Sci. Aging Knowl. Environ., 1 October 2003
Amyloid-loving molecule could furnish the first diagnostic test for Alzheimer's disease
Key Words: biomarker radioligand cerebral amyloid angiopathy multiphoton microscope
Every news story suggesting that actor Charlton Heston suffers from Alzheimer's disease (AD) is jumping the gun. Yes, Heston likely does have the memory-sapping illness, but with current technology, doctors can't make a definitive diagnosis until after his death. That limitation could soon vanish, thanks to a compound that gloms onto the telltale plaques that characterize AD. In a new study, researchers use the molecule to pinpoint plaques in the brains of living mice, a finding that opens the way for an AD diagnostic test in patients.

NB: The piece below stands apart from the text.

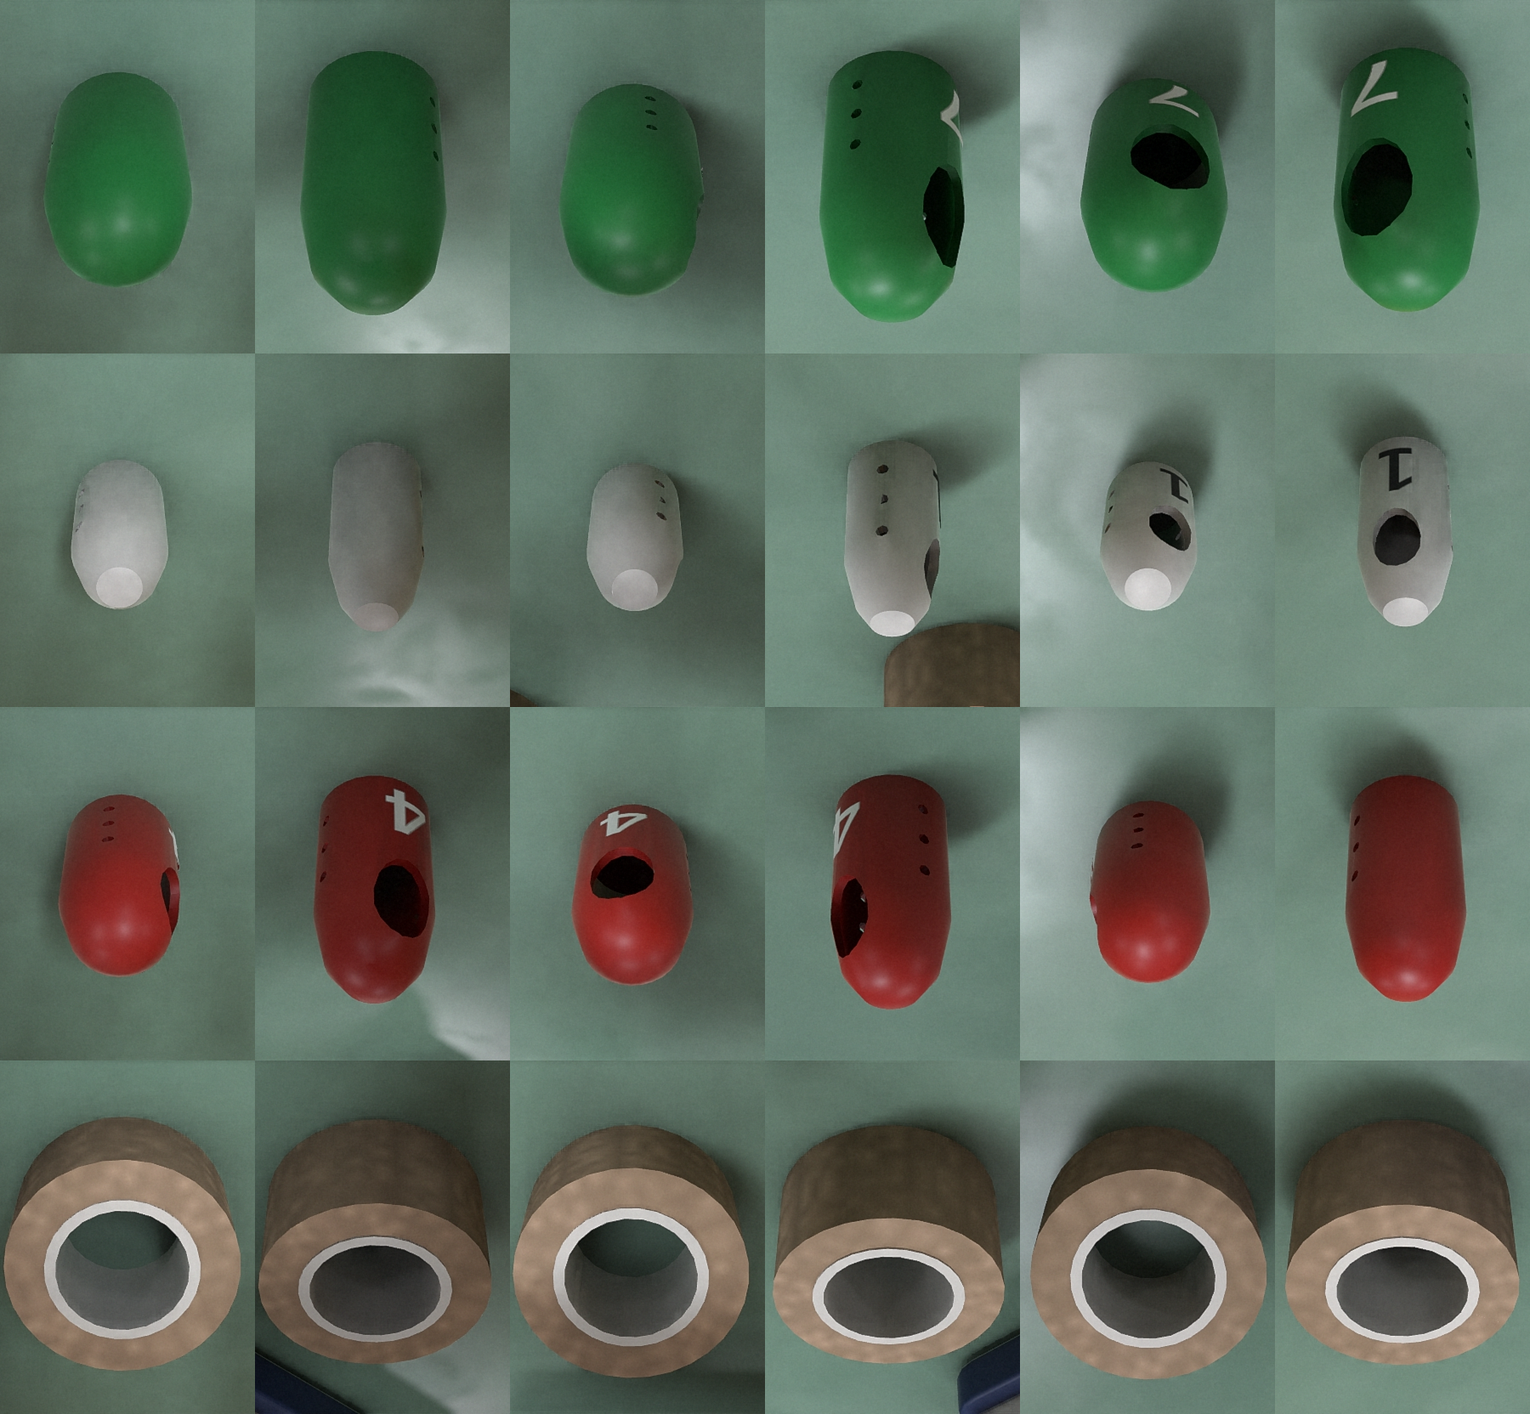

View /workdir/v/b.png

Tests of cognition can provide strong evidence that someone has AD, but only an autopsy can confirm that the patient's brain teems with the hallmark -amyloid plaques and tau tangles. The lack of a good test for the illness not only frustrates patients' doctors and families but also hinders researchers working to develop treatments that slow or reverse plaque buildup. For years, scientists have sought molecules that flag amyloid or tau. Last year, psychiatrist William Klunk of the University of Pittsburgh and colleagues reported a candidate. The molecule, known as Pittsburgh compound B (PIB), adheres specifically to -amyloid plaques. The researchers envisioned tagging PIB with radioactive carbon, injecting it into a patient's bloodstream, and then searching for the radioactive compound using a brain-scanning technique called positron emission tomography. Unfortunately, the radioactive signal fades fast, declining by half every 20 minutes, so the researchers needed to find out how quickly PIB moves from the blood to the brain--and how long it remains attached to -amyloid plaques. If they were lucky, any label that stuck specifically would hang around long enough to be detected.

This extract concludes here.